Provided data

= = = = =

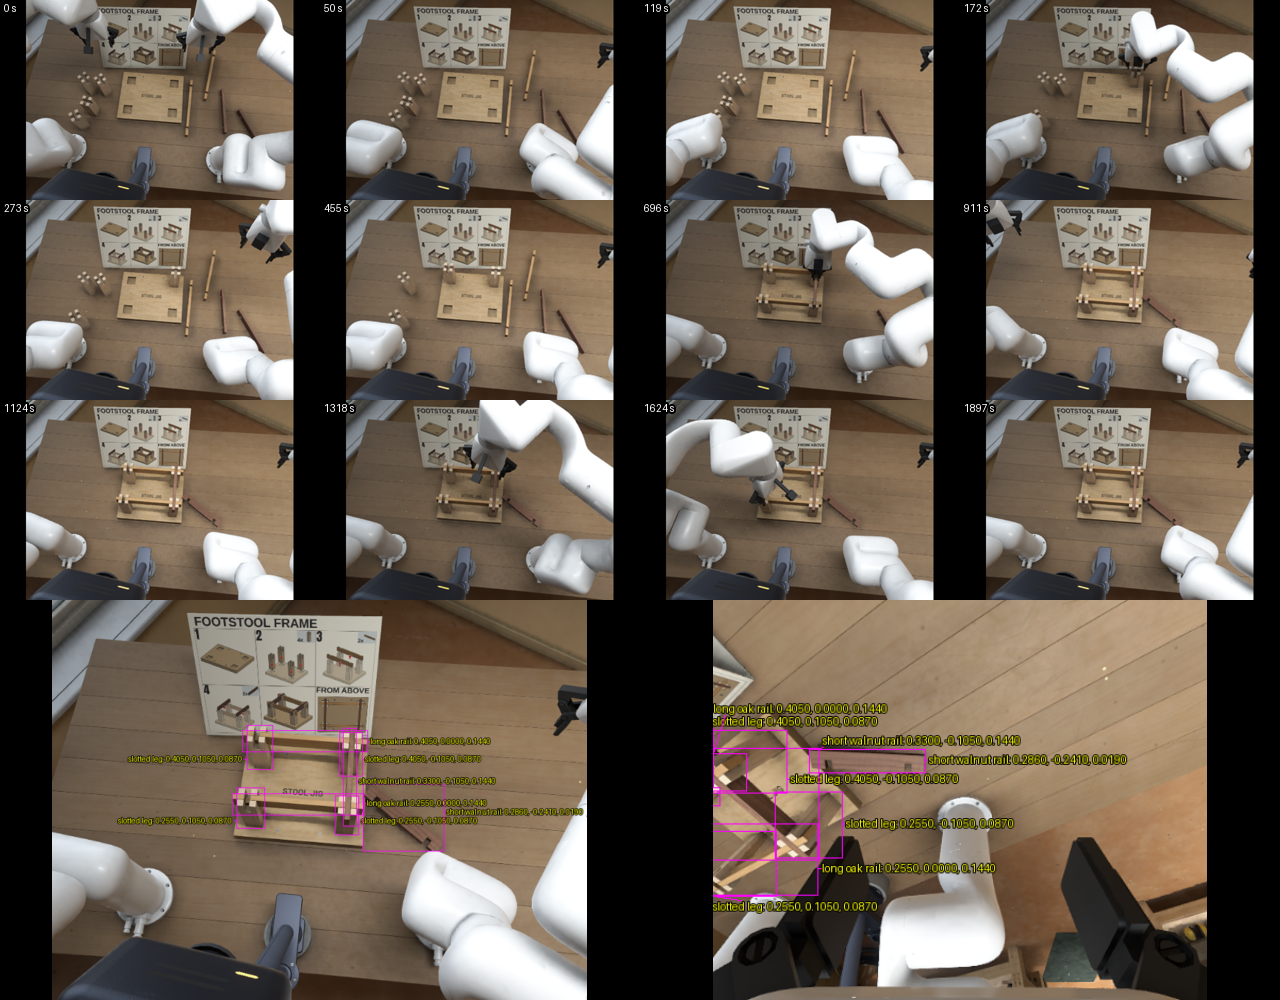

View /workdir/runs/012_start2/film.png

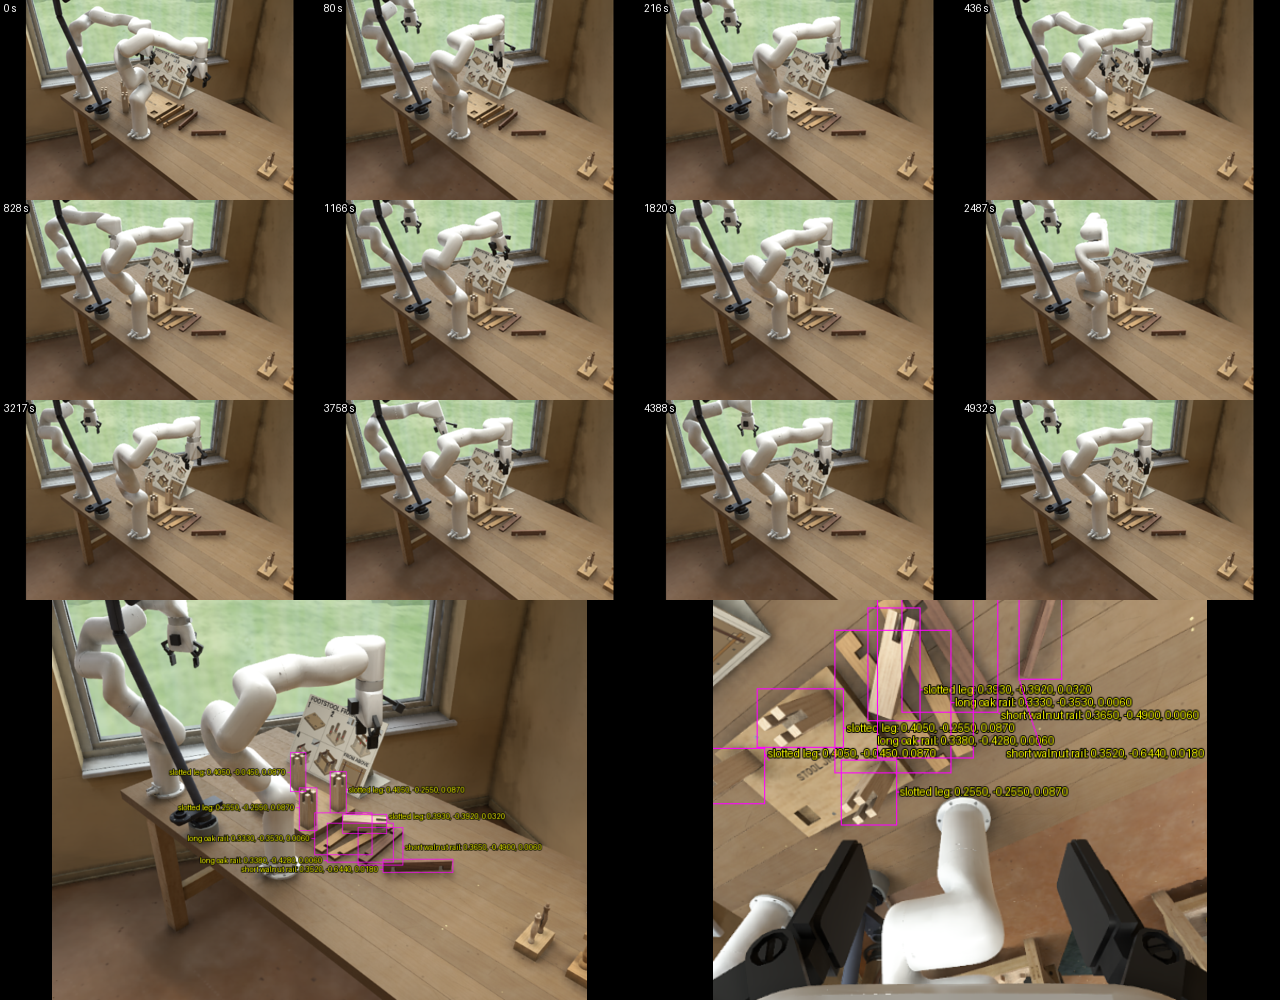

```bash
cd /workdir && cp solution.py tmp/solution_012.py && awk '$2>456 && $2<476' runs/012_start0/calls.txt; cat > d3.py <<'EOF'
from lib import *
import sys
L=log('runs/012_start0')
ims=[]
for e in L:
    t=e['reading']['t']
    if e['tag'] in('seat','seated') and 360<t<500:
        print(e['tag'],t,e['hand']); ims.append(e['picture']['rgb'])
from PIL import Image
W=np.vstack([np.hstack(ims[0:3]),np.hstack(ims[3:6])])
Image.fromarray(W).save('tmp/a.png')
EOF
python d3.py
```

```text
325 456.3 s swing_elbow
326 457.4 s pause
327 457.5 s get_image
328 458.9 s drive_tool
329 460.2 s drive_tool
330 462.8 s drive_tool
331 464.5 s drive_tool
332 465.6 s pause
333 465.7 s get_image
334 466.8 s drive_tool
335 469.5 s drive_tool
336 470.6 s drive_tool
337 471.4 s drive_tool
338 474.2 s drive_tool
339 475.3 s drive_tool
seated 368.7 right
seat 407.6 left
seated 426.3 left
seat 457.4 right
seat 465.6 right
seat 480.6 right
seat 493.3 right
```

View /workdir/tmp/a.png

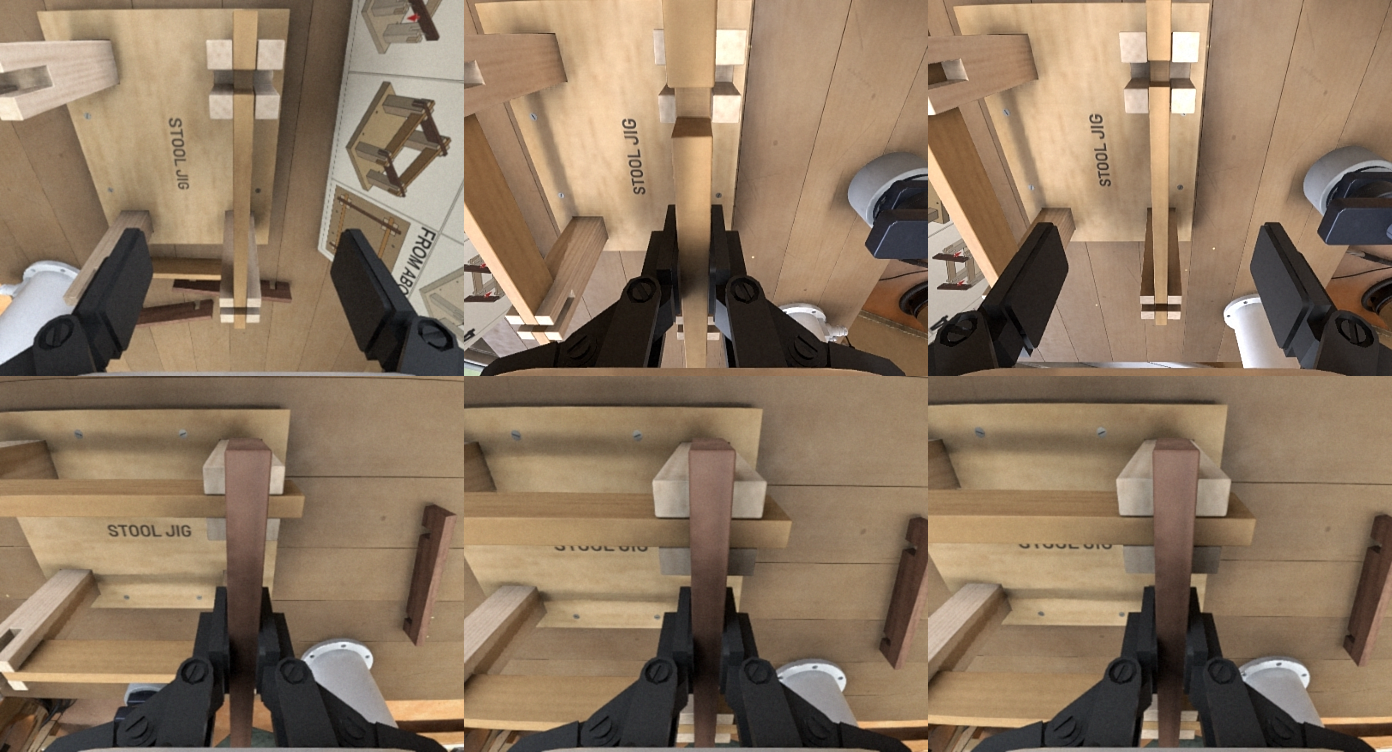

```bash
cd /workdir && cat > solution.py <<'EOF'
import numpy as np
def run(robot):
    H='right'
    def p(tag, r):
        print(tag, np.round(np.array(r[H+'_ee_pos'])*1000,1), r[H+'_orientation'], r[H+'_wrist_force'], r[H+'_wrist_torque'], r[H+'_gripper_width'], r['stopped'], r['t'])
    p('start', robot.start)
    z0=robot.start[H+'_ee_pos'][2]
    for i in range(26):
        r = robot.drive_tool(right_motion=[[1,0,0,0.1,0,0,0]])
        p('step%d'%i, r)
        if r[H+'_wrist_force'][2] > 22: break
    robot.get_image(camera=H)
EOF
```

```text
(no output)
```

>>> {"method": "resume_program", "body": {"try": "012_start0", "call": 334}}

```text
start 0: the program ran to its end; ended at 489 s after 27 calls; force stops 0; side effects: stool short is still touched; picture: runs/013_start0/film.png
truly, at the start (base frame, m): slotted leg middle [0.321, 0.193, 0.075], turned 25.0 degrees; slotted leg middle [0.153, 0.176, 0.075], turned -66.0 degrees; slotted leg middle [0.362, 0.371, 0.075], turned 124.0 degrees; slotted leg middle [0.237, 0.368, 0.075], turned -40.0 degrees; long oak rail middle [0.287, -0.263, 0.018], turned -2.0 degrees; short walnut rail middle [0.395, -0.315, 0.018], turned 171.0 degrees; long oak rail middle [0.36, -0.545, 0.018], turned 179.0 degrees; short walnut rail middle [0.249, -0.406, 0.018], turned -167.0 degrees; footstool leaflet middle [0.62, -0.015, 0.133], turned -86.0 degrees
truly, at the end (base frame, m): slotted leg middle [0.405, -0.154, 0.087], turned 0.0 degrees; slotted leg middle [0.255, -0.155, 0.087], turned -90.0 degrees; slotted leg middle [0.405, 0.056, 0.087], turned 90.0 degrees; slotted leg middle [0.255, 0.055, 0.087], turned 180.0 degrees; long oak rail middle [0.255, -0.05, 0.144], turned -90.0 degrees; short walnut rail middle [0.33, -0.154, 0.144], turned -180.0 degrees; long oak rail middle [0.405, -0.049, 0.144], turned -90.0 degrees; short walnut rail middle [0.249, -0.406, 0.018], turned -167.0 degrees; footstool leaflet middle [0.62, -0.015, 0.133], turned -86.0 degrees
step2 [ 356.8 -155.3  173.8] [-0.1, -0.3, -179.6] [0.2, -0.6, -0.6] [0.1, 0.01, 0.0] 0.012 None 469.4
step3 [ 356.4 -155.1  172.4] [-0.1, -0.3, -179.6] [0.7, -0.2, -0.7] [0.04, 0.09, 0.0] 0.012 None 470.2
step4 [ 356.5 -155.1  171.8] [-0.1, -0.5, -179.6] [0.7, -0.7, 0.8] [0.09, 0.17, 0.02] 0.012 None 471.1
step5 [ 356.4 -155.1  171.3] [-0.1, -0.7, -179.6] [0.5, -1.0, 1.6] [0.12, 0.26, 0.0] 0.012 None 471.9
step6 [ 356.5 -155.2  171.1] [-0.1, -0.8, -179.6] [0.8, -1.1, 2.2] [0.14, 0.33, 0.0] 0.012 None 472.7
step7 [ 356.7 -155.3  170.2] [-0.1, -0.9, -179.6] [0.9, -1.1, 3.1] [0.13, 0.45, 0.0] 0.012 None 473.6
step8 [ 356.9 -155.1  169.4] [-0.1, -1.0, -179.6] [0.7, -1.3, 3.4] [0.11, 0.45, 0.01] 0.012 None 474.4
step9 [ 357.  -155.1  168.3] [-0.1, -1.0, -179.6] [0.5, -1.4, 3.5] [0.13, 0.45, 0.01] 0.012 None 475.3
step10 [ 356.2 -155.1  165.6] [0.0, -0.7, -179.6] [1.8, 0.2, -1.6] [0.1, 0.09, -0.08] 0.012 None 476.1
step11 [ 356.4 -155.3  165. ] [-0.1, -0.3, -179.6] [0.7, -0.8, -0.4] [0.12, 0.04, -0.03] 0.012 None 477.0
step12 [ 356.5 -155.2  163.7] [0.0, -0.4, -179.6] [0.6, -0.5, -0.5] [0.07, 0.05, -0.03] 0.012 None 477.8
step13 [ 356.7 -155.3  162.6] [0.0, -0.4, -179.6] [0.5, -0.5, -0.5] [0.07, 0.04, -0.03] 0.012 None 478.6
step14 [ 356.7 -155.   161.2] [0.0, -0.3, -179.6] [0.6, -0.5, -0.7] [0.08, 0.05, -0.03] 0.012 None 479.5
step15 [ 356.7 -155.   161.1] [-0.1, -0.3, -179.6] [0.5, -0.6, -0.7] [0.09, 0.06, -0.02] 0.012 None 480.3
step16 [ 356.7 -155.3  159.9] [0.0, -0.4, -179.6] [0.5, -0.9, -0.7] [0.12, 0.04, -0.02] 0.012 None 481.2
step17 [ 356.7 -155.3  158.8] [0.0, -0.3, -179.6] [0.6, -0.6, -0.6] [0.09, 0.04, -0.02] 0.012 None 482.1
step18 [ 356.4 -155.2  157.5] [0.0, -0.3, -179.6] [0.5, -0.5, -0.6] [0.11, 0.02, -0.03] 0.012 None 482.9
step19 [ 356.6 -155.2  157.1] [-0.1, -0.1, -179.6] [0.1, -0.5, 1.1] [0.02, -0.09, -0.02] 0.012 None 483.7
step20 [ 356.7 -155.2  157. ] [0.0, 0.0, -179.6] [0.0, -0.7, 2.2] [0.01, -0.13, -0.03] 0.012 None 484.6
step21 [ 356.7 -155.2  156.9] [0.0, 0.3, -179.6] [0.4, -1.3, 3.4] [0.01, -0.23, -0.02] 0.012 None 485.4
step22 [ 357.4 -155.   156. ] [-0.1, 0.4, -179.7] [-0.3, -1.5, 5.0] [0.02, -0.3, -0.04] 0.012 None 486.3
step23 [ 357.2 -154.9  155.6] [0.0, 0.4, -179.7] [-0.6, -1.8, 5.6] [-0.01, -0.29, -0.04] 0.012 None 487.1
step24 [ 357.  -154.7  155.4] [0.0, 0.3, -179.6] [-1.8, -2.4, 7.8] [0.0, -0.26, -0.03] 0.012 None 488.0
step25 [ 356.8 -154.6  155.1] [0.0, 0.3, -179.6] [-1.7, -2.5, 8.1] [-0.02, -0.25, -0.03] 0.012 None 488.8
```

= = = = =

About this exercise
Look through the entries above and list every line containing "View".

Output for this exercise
View /workdir/runs/012_start2/film.png
View /workdir/tmp/a.png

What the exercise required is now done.